The newest criteria allows us to diagnose a patient at the first clinical visit.
As shown on the table on the right, this patient has MS plaques in periventricular (PV), juxtacortical (JX) and the posterior fossa (PF) AND HAS BOTH GAD ENHANCING AND NON-GAD ENHANCING LESIONS AT THE SAME TIME.
Since GAD ENHANCEMENT IS A SIGN OF A NEW PLAQUE, AND SOME PLAQUES DO NOT ENHANCE, THEN THESE TWO KINDS OF PLAQUES OCCURRED AT DIFFERENT TIMES IN THE PATIENT’S LIFE. Thus, she has dissemination in time (gad and non-gad lesions) and space (lesions in multiple areas).
So how many lesion on MRI do you need if a patients presents to you with ONE SYMPTOM = MONOSYMPTOPMATIC MS = CLINICAL ISOLATED SYNDROME = ‘CIS’?
Wow, only 1!.
If you have no MRI lesion, your risk of getting MS is about 20% at 14years.
Yet if you have 1-3, 4-10, or > 10 lesions, your chance of getting MS is about 90%!
Here are other conditions that can mimic MS.
Many are ruled out by MRI and blood tests.
Just like the patients presented today, here is the work up.
You do not need to order all of these labs.
Usually the labs in the first line are enough. Then add others if you are clinically suspicious.
Here are some of the medications used to treat MS.
Steroids are used for acute relapses, but have NEVER been shown to alter the natural history of disease.
We also treat symptoms with some of the medications listed on the left.
The medications on the right are FDA approved medications that reduce the risk of: relapse, new plaque formation and neurological progression.
Here are the brain MRIs of our first patient.
Note the gadolinium enhancing lesions on the upper two scans (pre-treatment), compared to the scans at 3 and 5 years.

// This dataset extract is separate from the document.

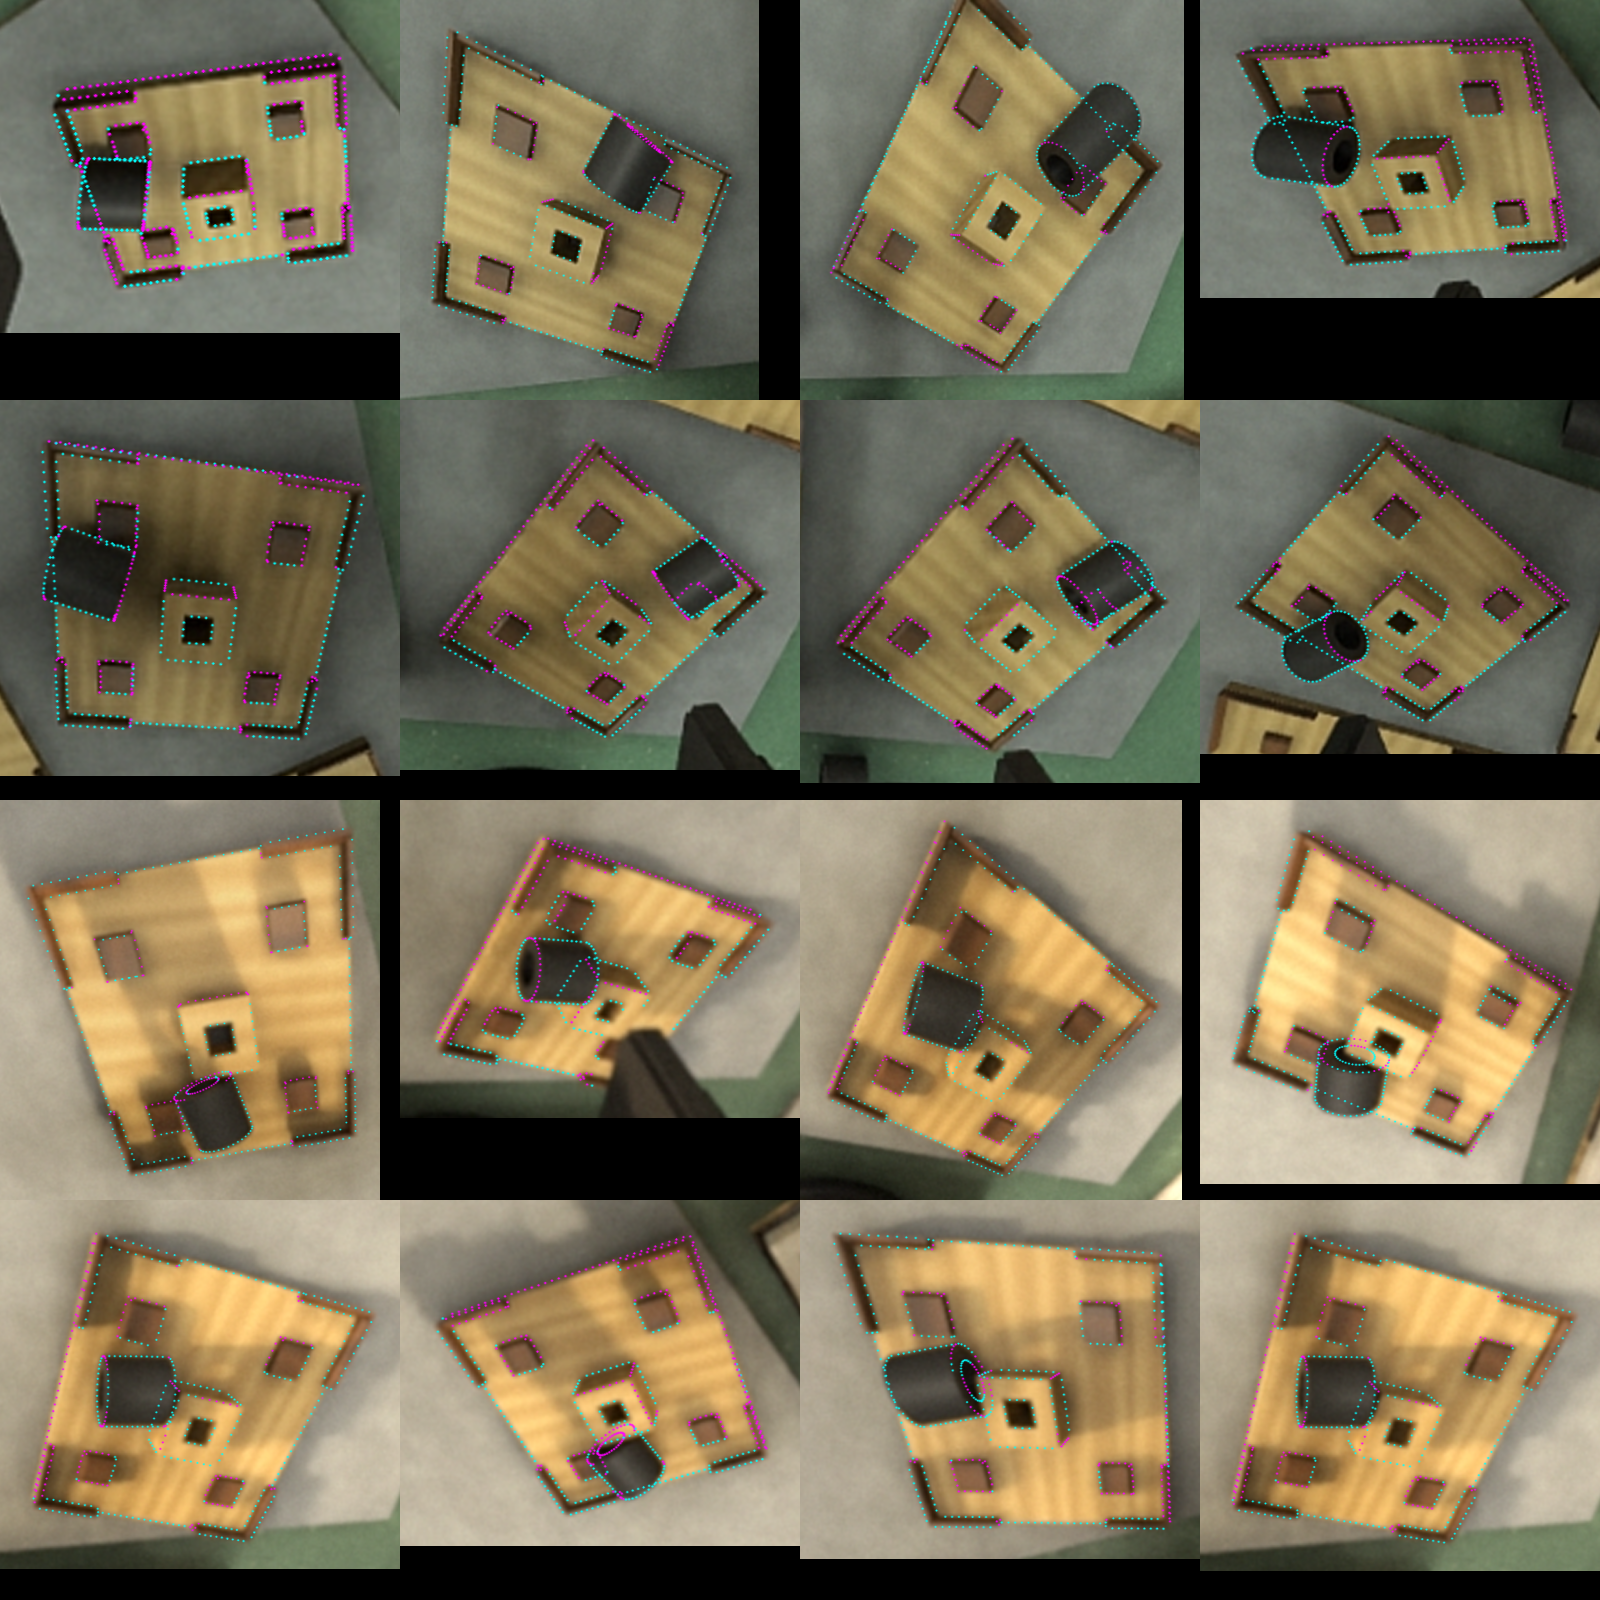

This is not a cure, the old plaques are still there, but the new gadolinium enhancing plaques are not present
Our next patient has a spinal cord syndrome not related to epidural compression.
Note that she did NOT have back pain.
Note early urinary retention = suggests a spinal cord lesion!
Here is her neurological exam.
Is this a neurological emergency?
Note that the lesion within the spinal cord is limited to 1-2 vertebral body segments (arrows)
This is the definition of transverse myelitis.
It can be an early sign of multiple sclerosis, but also exists alone.
There is approximately a 30% chance of developing MS following an episode of transverse myelitis
Note the clinical presentation of this patient.
Severe thoracic pain, bouts of optic neuritis, acute paraparesis with urinary retention.
There are some important clues to the diagnosis, even before the positive test for aquaporin-4.
This includes a spinal MRI lesion at least 3 vertebral body segments long, neutrophils in the CSF, and a normal brain MRI (distinguishes it from MS)
IT can be even more severe, encompassing almost the entire spinal cord! (as shown by the arrow on the LEFT in sagittal view. The arrow on the right shows involvement of almost the entire thoracic spinal cord in the transverse plane.
Pathology,….eosinophils, neutrophils, hyalinized vessels distinguishes NMO from MS Pathology
Distinguishing factors: brain MRI, 3 VB segments, PMNs, OCBs more common in MS (no time to form in NMO)
Note differences, contiguous (NMO) vs. segmental (MS)
Review of INO.
The lesion is on the side of the ADDUCTION deficit.